SSDD

June 29, 2023. I’ve been pretty quiet lately simply because my life’s routines seem a little bit like the movie “Groundhog’s Day.” Each trip to San Francisco is slightly different than the last, but unwaveringly similar. Like the old saying–Same Shit Different Day.

Yesterday I drove to UCSF for CT scans, completing Cycle 8, Day 21 . The results were Groundhog’s Dayish and succinctly summarized as follows:

IMPRESSION:
Right-sided pulmonary nodules are stable to slightly increased in size. No new suspicious pulmonary nodules.

It’s the slight increase in size that took my breath away a bit. Because what I haven’t shared is that my last two Carcinoembryonic Antigen results have slightly increased as well from 12.4 on May 3 to 13.6 on May 24 to 14.6 on June 14. I’ve been hoping it wasn’t going to amount to anything, that the nodules in my right lung were going to finally get on board and start decreasing in size. So, to me, this is a little red flag that the Sacituzumab might not be working anymore.

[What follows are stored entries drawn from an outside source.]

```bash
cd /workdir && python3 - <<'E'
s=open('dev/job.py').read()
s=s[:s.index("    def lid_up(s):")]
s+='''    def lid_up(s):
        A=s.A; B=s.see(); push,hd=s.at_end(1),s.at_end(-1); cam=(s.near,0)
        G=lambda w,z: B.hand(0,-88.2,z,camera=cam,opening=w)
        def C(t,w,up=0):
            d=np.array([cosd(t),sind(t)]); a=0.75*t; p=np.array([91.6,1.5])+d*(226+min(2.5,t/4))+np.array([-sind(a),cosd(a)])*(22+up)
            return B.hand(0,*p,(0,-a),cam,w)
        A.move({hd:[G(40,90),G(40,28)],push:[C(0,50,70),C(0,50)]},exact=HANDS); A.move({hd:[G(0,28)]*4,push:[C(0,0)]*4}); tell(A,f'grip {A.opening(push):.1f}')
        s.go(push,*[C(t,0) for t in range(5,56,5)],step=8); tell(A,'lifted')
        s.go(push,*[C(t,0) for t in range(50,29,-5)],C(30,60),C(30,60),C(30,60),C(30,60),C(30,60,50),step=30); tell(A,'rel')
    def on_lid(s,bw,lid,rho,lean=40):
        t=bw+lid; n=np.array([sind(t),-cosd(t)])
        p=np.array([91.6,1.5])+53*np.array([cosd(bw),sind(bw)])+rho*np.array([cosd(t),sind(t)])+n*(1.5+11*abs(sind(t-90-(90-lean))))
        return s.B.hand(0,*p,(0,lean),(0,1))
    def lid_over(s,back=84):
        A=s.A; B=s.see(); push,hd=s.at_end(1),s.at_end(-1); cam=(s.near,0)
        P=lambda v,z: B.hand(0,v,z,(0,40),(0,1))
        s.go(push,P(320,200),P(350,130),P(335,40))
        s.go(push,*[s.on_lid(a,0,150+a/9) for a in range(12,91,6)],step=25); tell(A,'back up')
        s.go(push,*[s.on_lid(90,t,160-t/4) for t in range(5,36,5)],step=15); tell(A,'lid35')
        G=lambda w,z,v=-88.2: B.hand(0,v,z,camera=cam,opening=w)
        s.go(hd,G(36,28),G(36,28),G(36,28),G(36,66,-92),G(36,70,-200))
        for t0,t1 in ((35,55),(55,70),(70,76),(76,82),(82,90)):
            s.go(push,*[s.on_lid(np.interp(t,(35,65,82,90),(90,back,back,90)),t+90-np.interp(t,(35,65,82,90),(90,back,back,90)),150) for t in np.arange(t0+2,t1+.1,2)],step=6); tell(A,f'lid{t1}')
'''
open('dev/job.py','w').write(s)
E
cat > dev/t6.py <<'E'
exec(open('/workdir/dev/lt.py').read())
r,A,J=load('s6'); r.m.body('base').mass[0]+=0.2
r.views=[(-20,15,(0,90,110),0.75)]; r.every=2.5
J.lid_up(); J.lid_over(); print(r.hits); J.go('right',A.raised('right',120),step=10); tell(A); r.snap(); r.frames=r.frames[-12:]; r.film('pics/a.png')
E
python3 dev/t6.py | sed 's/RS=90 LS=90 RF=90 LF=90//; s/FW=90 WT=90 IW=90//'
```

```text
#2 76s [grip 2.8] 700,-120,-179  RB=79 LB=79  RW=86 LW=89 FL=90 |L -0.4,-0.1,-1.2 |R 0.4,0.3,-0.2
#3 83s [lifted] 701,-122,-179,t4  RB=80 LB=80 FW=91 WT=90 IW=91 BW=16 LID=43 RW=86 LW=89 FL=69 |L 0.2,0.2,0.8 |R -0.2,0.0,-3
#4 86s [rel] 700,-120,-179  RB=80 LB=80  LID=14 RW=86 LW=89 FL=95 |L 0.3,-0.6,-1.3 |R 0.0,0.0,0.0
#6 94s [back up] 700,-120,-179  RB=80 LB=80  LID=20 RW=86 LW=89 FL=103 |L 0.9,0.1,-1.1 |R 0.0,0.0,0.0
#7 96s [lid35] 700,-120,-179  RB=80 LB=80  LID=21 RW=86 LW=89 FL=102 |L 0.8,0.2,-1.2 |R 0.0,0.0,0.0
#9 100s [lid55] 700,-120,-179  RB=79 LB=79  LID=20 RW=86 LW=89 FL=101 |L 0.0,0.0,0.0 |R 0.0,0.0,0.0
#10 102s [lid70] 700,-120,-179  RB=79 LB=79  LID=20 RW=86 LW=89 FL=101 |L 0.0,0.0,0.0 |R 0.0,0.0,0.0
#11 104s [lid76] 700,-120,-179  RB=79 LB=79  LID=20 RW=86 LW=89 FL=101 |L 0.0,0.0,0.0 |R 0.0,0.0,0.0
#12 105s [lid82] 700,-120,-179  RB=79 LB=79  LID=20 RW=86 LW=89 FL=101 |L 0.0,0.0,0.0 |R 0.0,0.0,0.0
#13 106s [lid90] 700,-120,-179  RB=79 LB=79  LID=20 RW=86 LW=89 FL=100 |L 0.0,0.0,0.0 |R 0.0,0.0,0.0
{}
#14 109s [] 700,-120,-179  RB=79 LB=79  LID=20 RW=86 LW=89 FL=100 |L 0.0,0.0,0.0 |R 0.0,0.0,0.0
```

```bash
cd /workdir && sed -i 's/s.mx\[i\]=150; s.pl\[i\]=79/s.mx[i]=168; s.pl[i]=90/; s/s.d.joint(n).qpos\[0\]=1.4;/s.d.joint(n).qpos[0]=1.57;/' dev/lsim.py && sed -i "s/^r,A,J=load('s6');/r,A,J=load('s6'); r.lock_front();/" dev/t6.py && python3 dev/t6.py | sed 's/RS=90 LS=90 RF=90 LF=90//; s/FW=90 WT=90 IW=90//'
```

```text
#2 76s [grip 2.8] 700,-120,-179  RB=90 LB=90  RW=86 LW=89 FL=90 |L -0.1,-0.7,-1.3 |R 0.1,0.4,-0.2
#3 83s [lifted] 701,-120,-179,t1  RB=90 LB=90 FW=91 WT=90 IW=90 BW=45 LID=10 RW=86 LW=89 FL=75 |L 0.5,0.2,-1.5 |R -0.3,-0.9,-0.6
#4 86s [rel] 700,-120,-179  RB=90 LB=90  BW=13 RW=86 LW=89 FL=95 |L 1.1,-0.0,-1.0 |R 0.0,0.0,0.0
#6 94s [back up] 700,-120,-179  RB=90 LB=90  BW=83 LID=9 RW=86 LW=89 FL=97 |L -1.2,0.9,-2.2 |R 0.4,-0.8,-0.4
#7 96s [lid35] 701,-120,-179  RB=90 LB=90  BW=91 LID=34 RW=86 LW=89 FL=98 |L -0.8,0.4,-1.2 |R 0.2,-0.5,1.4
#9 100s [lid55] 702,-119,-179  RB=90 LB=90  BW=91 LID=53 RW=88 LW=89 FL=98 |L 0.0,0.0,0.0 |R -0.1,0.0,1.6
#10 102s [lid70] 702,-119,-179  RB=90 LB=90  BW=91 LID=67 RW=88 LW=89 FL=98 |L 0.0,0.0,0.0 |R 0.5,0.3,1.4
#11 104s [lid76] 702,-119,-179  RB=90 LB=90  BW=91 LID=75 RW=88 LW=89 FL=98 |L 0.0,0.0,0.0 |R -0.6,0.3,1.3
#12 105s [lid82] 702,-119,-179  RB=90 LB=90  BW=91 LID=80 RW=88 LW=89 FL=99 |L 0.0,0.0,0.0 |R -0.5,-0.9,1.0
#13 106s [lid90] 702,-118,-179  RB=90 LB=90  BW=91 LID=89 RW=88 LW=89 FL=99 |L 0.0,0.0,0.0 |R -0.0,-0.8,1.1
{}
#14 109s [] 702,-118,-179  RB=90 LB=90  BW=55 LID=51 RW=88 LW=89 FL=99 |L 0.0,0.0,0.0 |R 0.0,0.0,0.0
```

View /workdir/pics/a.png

I’m certain these results will be the main topic of discussion when I see Dr. Rugo on July 5. Do we wait and see if the size increase continues when I get CTs again in 6 weeks? Do we reassess the viability of me remaining in this clinical trial and explore what other options should be considered? She has said there are other options. The time has come to find out what those options are.

When I reflect on my reaction to these latest results, I consider what a friend said to me recently after just learning that I’m in a trial. He said, “be frustrated and mad and bitter and also be able to accept the love we can give to you.” I have to wonder, is that how I’m perceived…frustrated and mad and bitter? I texted him back that I’m none of those things. What I am is “accepting of my disease and the crazy art of surviving.” And I am. I’ve never thought of myself any other way. I hope you don’t either.

22 Replies to “SSDD”

  1. I most definitely don’t perceive you as frustrated and bitter! I have to say that the day we had that long phone call shortly after my diagnosis, your peace of minded expressed when discussing where this trial might, or might not, take you brought a sense of acceptance for me as well. Acceptance that if Lana can endure this extended fight and still have the attitude that “it is what it is”, then I’m not going to be a weenie either! I love you and your positive and uplifting spirit. Your head is in a good place.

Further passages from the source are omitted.